Saint Worship - Part 12
I have defended the invocation and intercession of the saints on the principle of mediation – the fact that God made His creatures media in developing and perfecting His works, i.e., in effecting their return to Him as their final cause, last end, or supreme beatitude. Does not this imply that the saints are mediators contrary to the assertion of Saint Paul: "There is one God; and one mediator of God and men, the man Christ Jesus"?
Strictly speaking, there is but one only mediator, the MAN Christ Jesus; I neither overlook nor contradict this fact. And yet there is a sense in which the saints do really share in the glory of the mediatorial kingdom, although they mediate only in Christ, and by virtue of their oneness with Him.

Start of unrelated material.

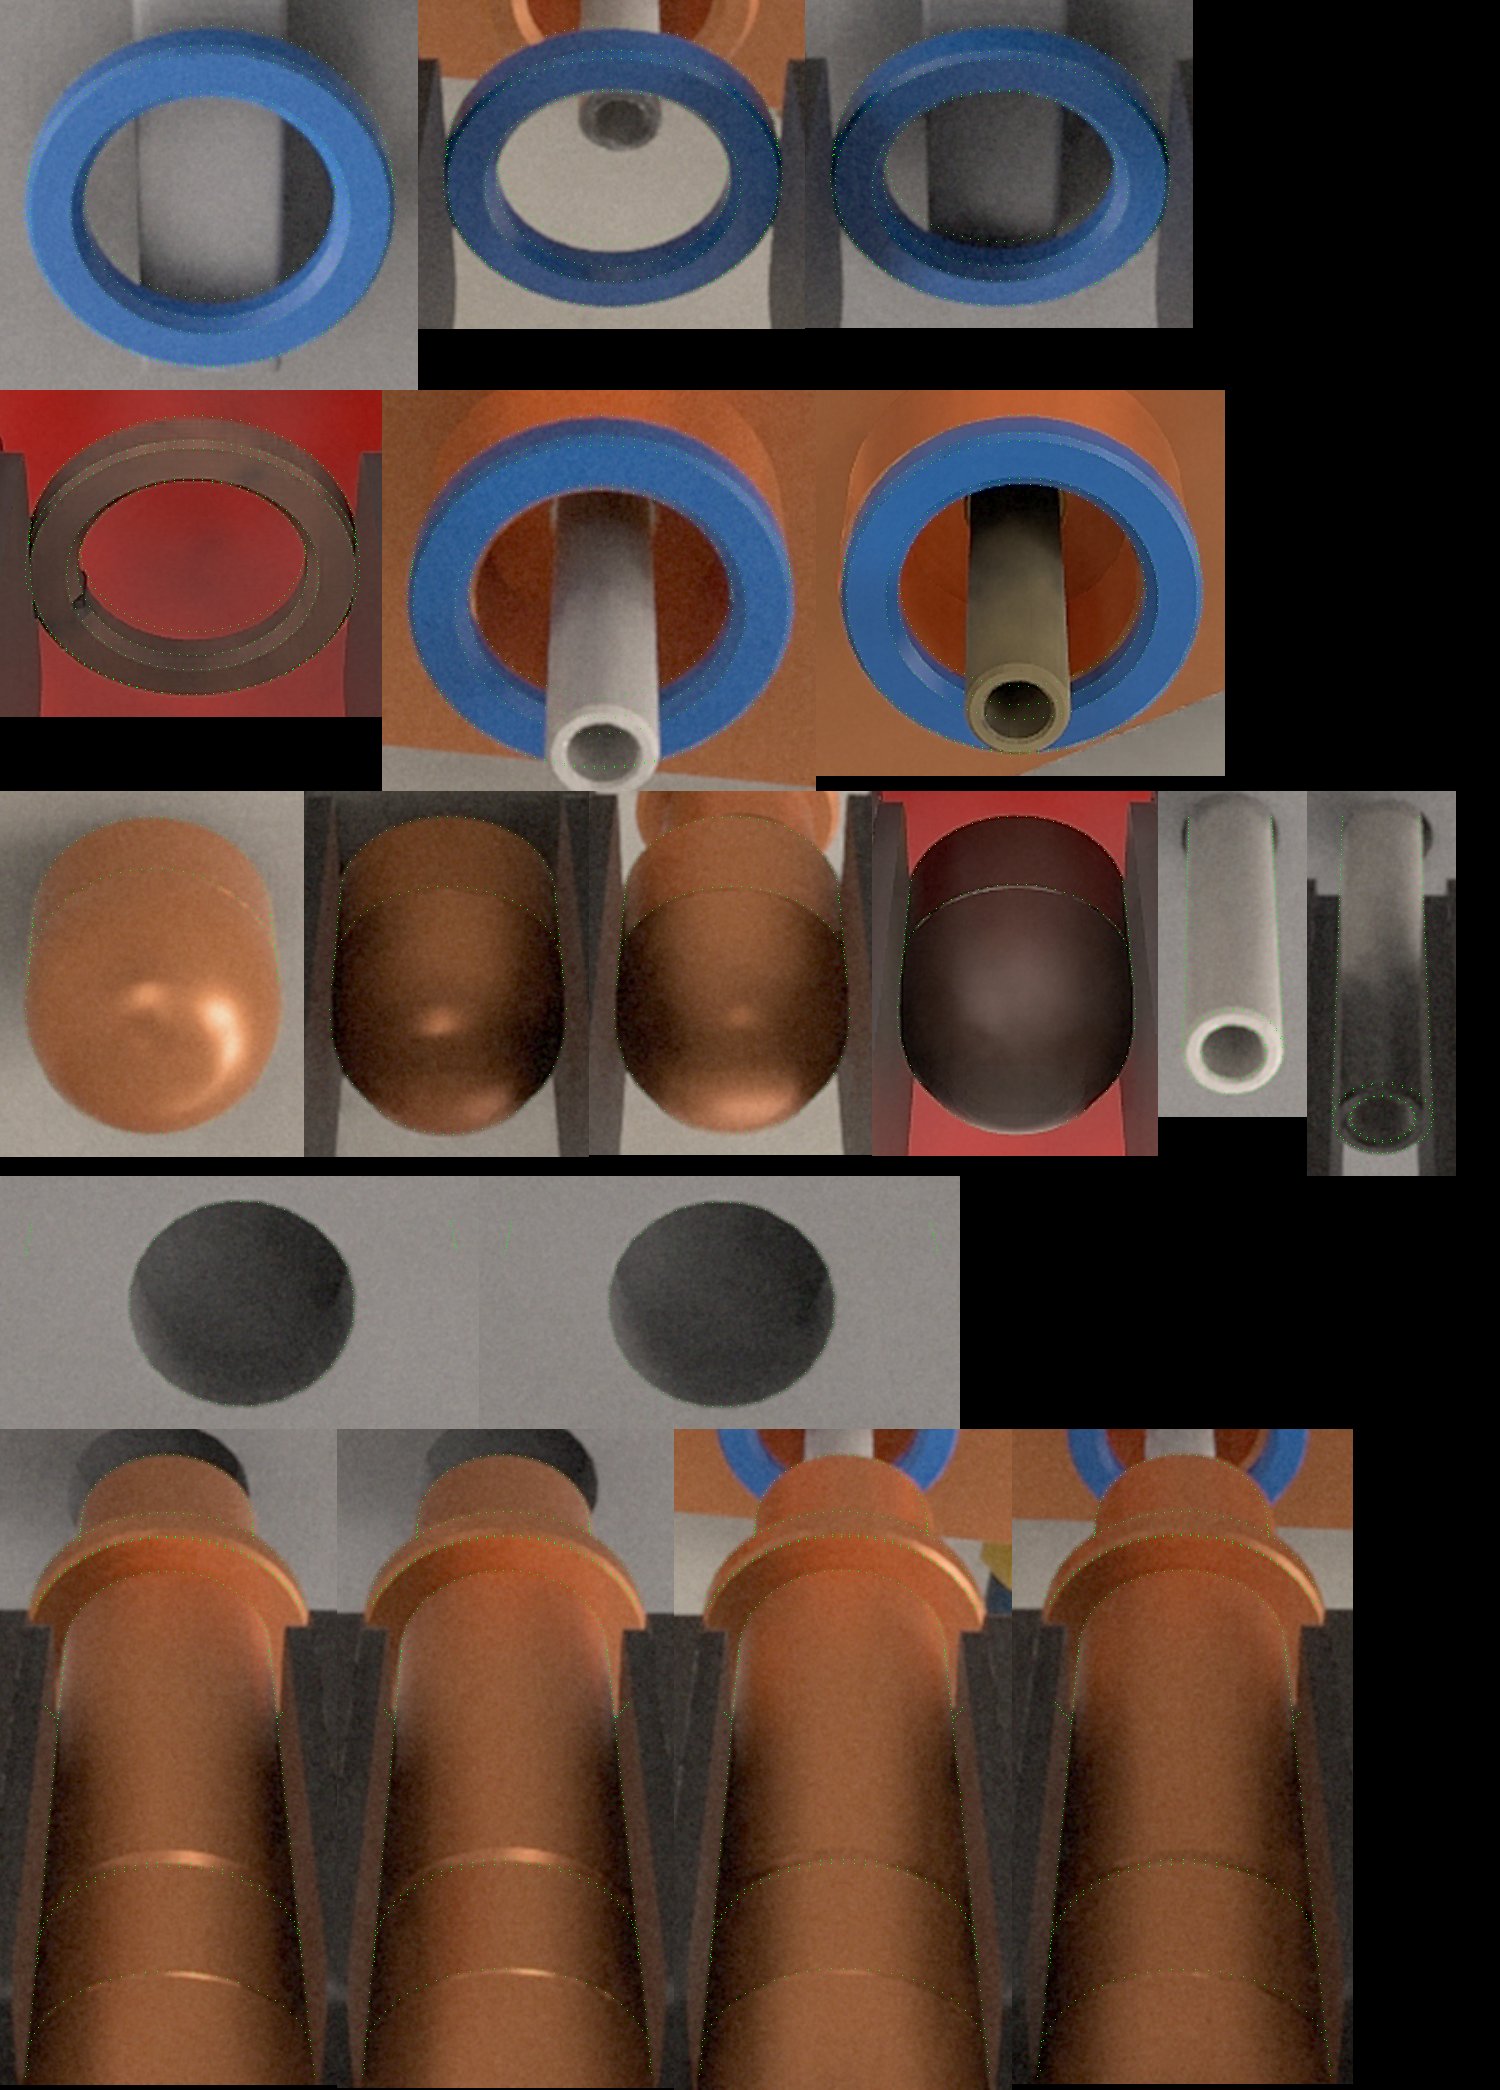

We have seen, as our faith teaches, that God is Trinity. It is essential to the conception of God, as self-sufficing and self-existent Being, being in its actuality and its plenitude, that He should contain in Himself, in His essence, His own principle, medium, end – that is, should be indivisibly Trine. These three relations in the divine essence our faith calls Father, Son, and Holy Ghost. [To recall what has already been said:] In creating the world the whole Trinity concurs, but the several Persons according to their respective relations to one another in the divine essence – the Father as principle, the Son or Word is medium, and the Holy Ghost as end, or consummation. In the second order, the return of existences to God as their last end, which is in some sense a new creation, and which Our Lord Himself calls the regeneration, the three Persons of the Trinity alike concur, for God is one, and the distinction of Persons in no sense impairs the unity of His Being; but they concur in diverse respects, as in the first order – the Father as principle, the Son as medium, and the Holy Ghost as end or consummation of the new creation.
But there is a remarkable difference between the first order, or procession, by way of creation, of existences from God as first cause, and the second order, or return of existences, by way of regeneration, to God as last end, final cause, beatitude, supreme good. In the first order the Son is the medium in His divinity alone, as the eternal Word Who was in the beginning, Who was with God, and Who is God; but in the second order He is the medium in His humanity, as the Word made Flesh, as God become man. There is one God, and there is one mediator of God and men, the MAN Christ Jesus. So that in the return of existences, in the regeneration, the creature is raised by the hypostatic union to the dignity of being the medium of its own redemption, regeneration, and final glorification.
In creation God acts solely in His divinity, for creatures do not and cannot co-operate in their own production from nothing. God alone, in his own inherent, essential, and eternal divinity creates; but in regeneration, which presupposes creation, the creature is united hypostatically to the Word, and co-operates with the divinity, and shares in the glory of [its] own completion and return to God. This is the mystery of godliness, of the Word manifested in the Flesh, which fills the angels with wonder and awe, and makes men tremble before the exalted destiny of their race and the glory and honor with which God, in His infinite love and infinite wisdom, crowns His creature man. In the regeneration man is on the side of God, co-operates with Him, and shares in His honor and glory . what more can even the infinite God Himself do? And well may it be said that the Incarnation raises the creative act to its highest possible power, for in it the Creator makes the creature one with Himself.
The Incarnation is the assumption by the Word of human nature to be really, truly, [hypostatically] the nature of God. The hypostatic union, or the union of the divine and the human, is by the creative act of God alone, in which, as I have said, the whole Trinity concurs, as in every creative act of God – and in it the creature has no agency, in no sense co-operates, for it is God Who assumes man, not man who assumes God. This act of union completes the first order, and inaugurates the second. But in this second order, inaugurated or founded by the Incarnation, the creature enters integrally into the mediator, and is active and co-operative in the work of mediation (as follows necessarily from the condemnation of the Monophysites and Monothelites, who absorbed the human in the divine). The mediator of God and men is the MAN Christ Jesus, the creature hypostatically united to the Creator.
The MAN Christ Jesus holds the same relation to the regenerated humanity that Adam holds to generated humanity, and hence the apostle calls Him the "second Adam." He is the father of the human race in the order of regeneration, as Adam was in the order of generation. As no one can be a man, or pertain to the human race in the order of generation, unless born of Adam, so no one can be a man in the order of regeneration, or, what is the same thing, the order of grace, unless born again of Christ, and made a new creature in Him. The birth from Adam is by natural generation and is therefore called natural birth, and the order of generation is commonly called the natural order, or simply nature. The birth from Christ, or the new birth in Him by the Holy Ghost, is spiritual, and by the election of grace; but it is as really a birth as natural birth, and as necessary in the order of return to God as is the natural birth in the order of the procession from God. And therefore, says Our Lord to Nicodemus, "Unless a man be born again, he cannot see the kingdom of God" – cannot enter into the order of regeneration, far less attain to God as his last end, as the fulfillment of his destiny, or his supreme beatitude.